You can search the Bankrate personal loan marketplace for different types of loans, such as:
- Debt consolidation loans: Debt consolidation is one of the most common uses for personal loans. By taking out one loan to cover your existing debt, you decrease the monthly payments you have to worry about and receive one (potentially lower) interest rate.
- Credit card refinancing loans: Some companies, like Happy Money, specialize in loans for people looking to pay off credit card debt. Because personal loan rates are often lower than credit card rates, a loan may be a good way to clear your credit card balances and pay them off over a longer period.
- Home improvement loans: A home improvement loan may be a good option if you’re looking to pay for a large renovation up front without taking out a secured home equity loan.
- Medical loans: Because medical expenses are often unpredictable, a personal loan may be a good way to decrease the immediate financial burden and pay debt down over a number of years.
- Emergency loans: Emergency loans are useful for a number of purposes. A car breakdown, a smaller medical expense or a burst pipe may be good reasons to take out this type of loan.
- Wedding loans: Weddings and vacations can be pricey, which is why many people turn to personal loans to pay for them. This spreads payments out over years, so you don’t need to worry about paying for a special occasion all at once.
Takeaway: Find a lender that offers loans designed for your specific needs.
Shop around for the best personal loan rates
Avoid settling for the first offer you receive; instead, take some time and shop around for the best possible interest rate. Compare several lenders and loan types to get an idea of what you qualify for.
You can generally find personal loan offers from banks, credit unions and online lenders. If you’ve been a longtime account holder with your bank or credit union, consider checking there first. Often, showing that you’ve made positive financial choices for years means your bank or credit union may be willing to look past recent credit missteps or give you a better rate.
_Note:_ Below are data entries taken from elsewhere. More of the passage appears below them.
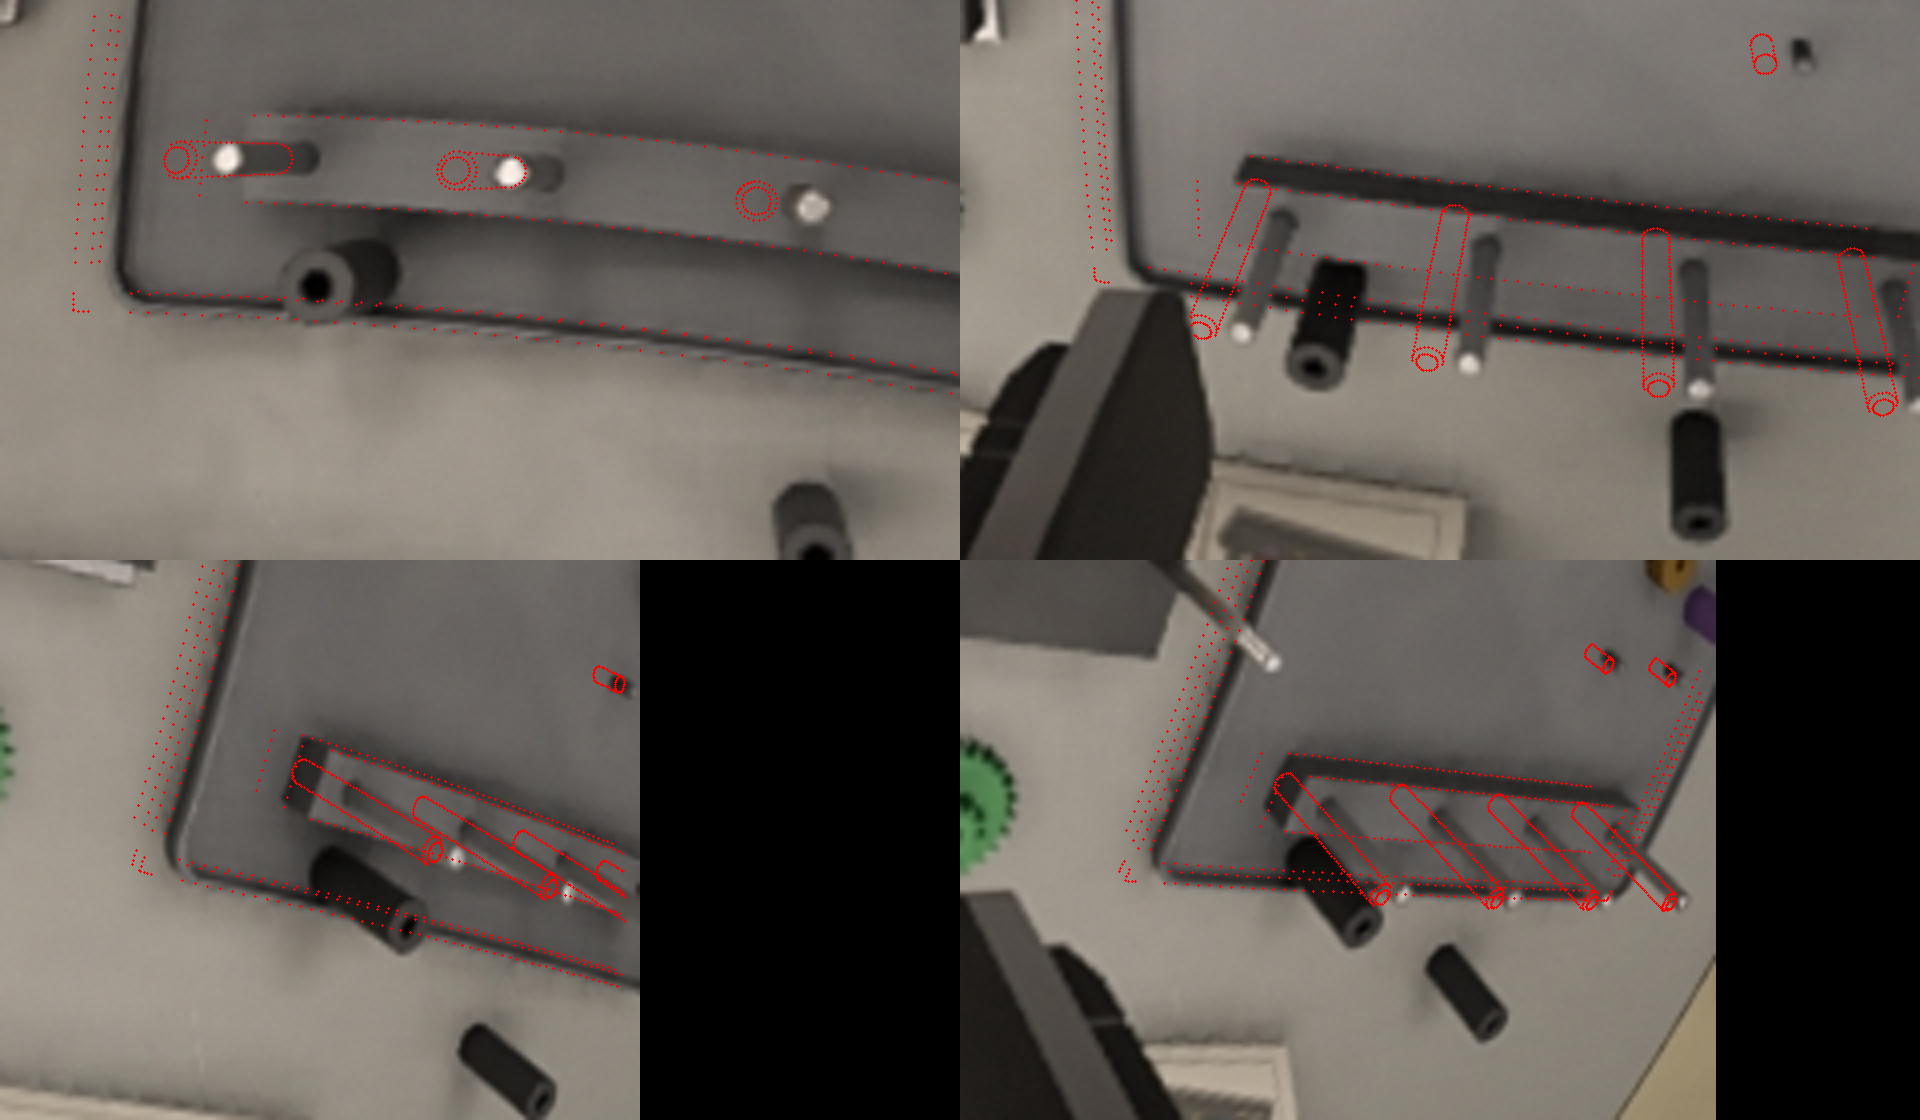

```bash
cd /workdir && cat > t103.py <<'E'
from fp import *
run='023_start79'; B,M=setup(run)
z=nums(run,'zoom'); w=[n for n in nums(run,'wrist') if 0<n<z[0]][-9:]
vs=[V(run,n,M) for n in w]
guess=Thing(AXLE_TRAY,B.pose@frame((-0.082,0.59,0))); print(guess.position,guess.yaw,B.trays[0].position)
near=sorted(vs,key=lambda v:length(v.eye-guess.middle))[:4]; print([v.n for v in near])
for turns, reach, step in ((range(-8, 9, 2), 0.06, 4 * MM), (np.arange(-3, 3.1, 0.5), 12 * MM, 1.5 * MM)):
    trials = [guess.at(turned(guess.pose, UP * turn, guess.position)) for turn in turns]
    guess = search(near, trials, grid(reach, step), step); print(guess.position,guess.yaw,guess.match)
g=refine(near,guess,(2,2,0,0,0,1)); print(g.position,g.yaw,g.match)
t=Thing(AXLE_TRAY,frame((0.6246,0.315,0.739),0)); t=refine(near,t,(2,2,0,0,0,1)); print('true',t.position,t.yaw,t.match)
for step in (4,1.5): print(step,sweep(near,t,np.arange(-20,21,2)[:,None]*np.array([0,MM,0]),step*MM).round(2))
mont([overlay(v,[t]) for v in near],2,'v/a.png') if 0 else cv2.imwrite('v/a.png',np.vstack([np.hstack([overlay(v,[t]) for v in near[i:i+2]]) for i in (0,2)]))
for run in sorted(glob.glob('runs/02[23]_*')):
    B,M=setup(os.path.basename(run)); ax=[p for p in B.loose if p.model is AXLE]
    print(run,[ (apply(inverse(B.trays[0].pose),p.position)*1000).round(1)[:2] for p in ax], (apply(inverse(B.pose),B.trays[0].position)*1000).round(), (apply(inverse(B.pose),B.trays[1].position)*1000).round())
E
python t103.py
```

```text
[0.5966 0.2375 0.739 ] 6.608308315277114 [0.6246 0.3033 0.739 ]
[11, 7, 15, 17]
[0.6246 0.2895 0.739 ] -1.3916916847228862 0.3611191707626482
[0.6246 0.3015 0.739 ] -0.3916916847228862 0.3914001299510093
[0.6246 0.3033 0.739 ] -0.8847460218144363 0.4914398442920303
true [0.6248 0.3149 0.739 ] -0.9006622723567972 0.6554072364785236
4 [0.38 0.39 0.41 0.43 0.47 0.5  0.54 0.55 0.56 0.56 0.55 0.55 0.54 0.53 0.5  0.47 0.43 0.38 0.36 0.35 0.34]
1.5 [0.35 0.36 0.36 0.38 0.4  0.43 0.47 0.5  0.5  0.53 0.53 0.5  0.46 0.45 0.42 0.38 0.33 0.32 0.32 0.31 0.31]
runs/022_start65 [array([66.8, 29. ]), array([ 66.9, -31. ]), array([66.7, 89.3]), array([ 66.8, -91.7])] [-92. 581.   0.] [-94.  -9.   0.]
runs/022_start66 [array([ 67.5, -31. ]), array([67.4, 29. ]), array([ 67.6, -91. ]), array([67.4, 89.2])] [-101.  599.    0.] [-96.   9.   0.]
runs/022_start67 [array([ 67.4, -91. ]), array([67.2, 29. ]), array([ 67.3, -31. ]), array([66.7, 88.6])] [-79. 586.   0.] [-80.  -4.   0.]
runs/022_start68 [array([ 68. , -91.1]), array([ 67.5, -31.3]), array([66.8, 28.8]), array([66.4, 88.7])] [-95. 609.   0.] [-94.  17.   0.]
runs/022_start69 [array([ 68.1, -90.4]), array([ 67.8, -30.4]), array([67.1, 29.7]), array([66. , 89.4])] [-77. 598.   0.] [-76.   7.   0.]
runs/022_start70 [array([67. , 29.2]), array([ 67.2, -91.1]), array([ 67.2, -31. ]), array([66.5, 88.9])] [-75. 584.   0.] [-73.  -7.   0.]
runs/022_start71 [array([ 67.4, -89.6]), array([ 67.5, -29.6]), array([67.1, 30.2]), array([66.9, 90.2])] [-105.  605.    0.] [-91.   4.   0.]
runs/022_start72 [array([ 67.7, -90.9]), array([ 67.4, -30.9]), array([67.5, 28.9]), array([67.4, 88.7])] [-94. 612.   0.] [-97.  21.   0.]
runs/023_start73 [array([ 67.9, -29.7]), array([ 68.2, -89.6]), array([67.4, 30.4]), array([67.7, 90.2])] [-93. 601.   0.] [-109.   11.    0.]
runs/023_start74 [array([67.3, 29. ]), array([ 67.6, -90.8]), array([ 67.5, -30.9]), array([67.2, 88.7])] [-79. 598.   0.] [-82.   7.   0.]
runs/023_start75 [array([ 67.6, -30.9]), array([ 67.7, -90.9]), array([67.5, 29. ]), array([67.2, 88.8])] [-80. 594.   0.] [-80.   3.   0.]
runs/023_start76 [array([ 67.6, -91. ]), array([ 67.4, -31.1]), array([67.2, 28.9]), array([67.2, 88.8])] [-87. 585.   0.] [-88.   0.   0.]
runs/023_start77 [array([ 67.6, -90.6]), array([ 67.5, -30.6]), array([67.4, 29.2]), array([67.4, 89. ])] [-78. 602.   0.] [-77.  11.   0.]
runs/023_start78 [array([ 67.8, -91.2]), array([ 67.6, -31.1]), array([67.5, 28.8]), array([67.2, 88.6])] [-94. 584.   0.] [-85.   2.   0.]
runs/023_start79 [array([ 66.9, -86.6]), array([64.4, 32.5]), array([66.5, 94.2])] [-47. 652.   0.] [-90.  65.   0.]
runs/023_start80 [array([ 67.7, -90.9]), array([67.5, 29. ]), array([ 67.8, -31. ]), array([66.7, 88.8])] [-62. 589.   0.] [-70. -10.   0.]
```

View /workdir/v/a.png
Some online lenders also allow you to get prequalified with a soft credit check, which won’t impact your credit score. Check with the lenders you are considering to see if they offer a prequalification process. Utilize this option to get a full understanding of the rates available to you.
Lenders that don’t offer a prequalification process will typically run hard credit inquiries as part of the loan application process. To limit the effect of hard inquiries on your credit score, it’s best to do your rate shopping within 45 days to count them as a single inquiry for credit-scoring purposes.
Takeaway: Don’t settle for the first offer you receive. Compare several lenders and loan types and check for a prequalification option before applying to avoid an impact on your credit.